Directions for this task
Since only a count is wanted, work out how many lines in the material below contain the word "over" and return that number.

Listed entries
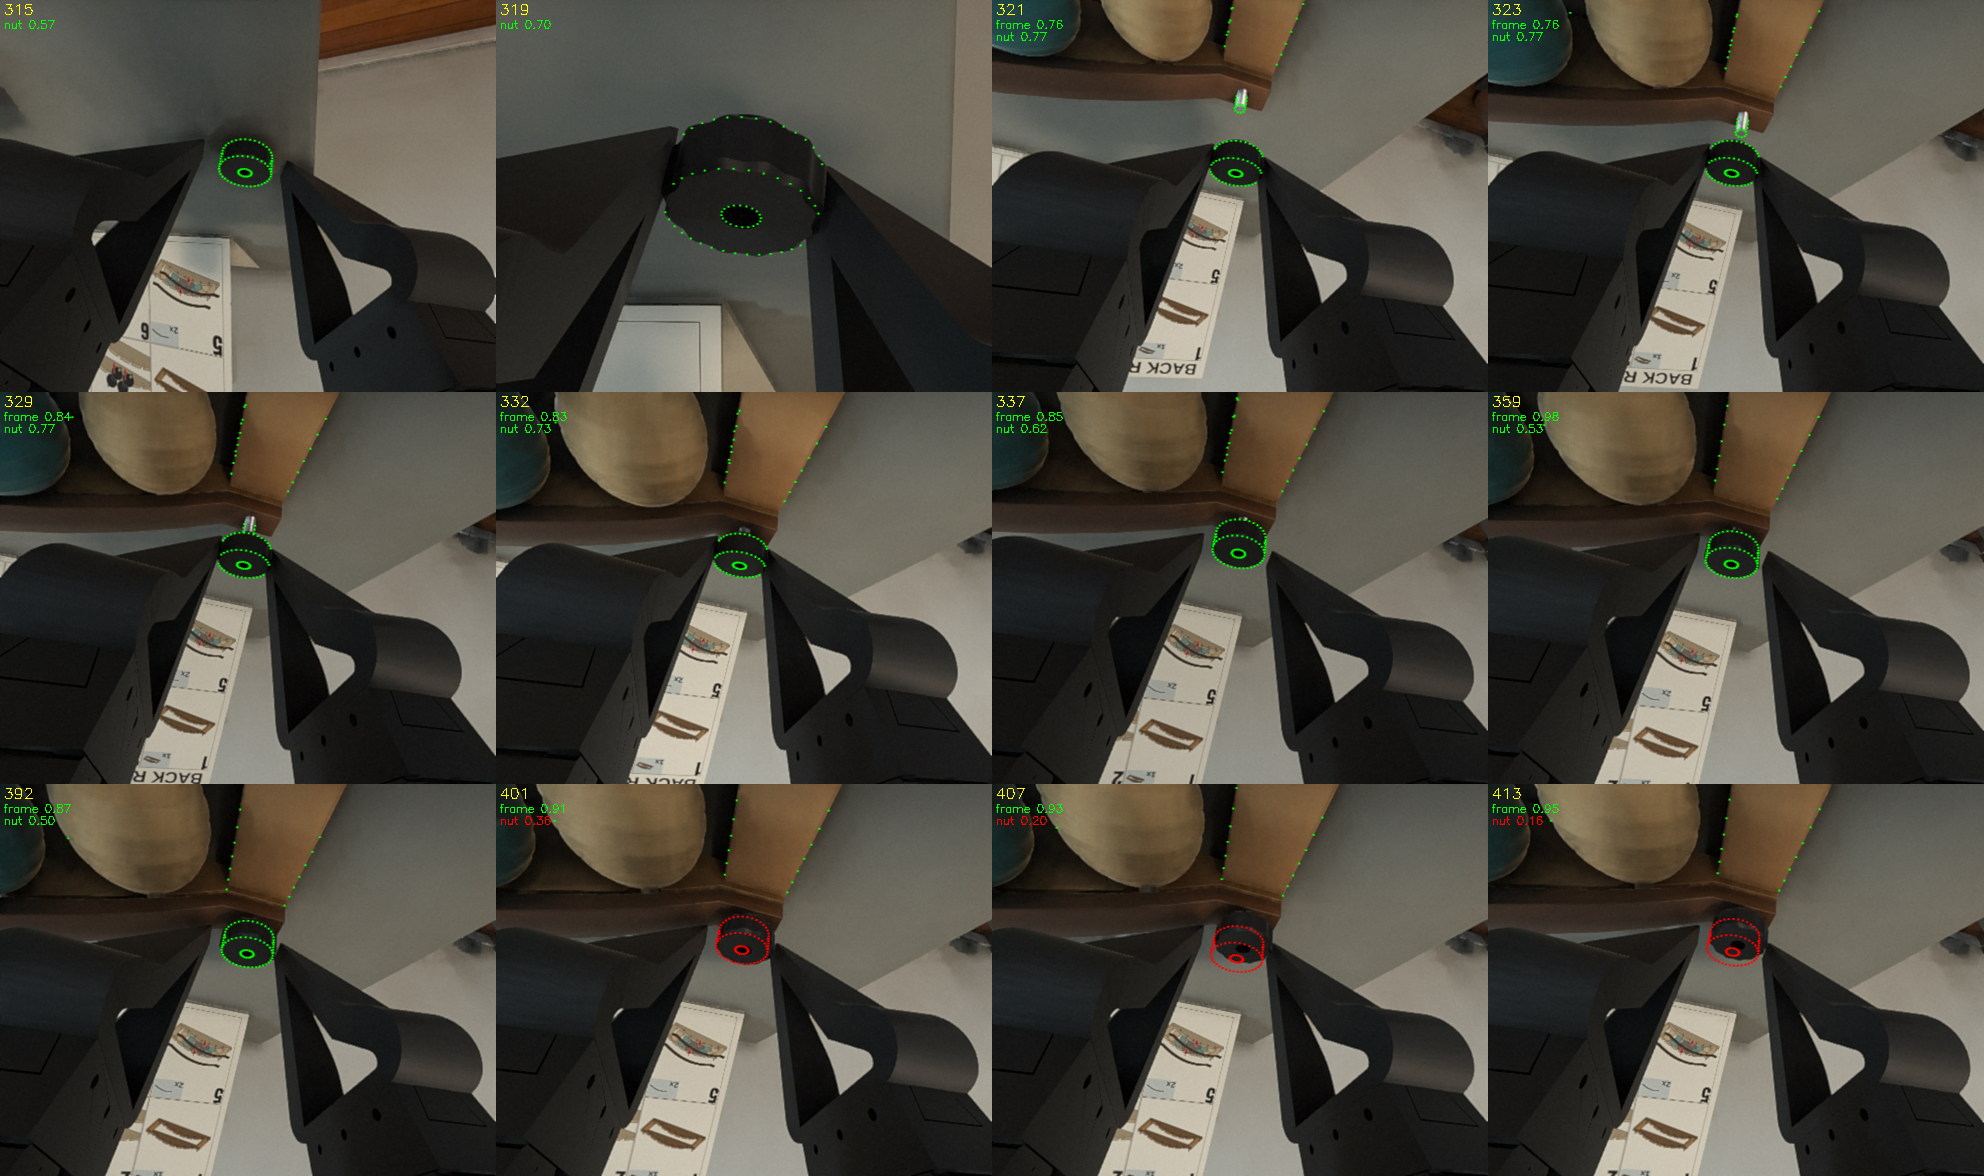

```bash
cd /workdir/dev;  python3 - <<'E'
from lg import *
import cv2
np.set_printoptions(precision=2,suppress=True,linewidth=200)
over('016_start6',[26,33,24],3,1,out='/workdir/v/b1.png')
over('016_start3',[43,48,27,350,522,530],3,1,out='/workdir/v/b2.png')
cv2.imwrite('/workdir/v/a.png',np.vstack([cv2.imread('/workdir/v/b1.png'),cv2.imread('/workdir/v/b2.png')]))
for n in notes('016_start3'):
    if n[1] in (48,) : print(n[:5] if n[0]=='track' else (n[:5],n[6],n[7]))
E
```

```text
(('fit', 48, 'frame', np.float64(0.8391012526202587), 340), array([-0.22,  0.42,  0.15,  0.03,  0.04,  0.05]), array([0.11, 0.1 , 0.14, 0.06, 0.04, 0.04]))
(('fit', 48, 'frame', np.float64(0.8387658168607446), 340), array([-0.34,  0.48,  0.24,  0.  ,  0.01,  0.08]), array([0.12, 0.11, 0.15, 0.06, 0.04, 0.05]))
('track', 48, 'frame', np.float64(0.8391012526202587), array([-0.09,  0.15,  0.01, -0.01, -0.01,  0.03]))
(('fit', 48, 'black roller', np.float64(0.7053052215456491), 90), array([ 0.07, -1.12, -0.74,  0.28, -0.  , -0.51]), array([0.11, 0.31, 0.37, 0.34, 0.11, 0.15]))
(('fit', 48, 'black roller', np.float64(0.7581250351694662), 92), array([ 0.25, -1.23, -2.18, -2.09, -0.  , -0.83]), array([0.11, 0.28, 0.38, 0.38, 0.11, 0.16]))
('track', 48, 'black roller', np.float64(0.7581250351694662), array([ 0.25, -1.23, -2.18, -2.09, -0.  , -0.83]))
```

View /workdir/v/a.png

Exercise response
2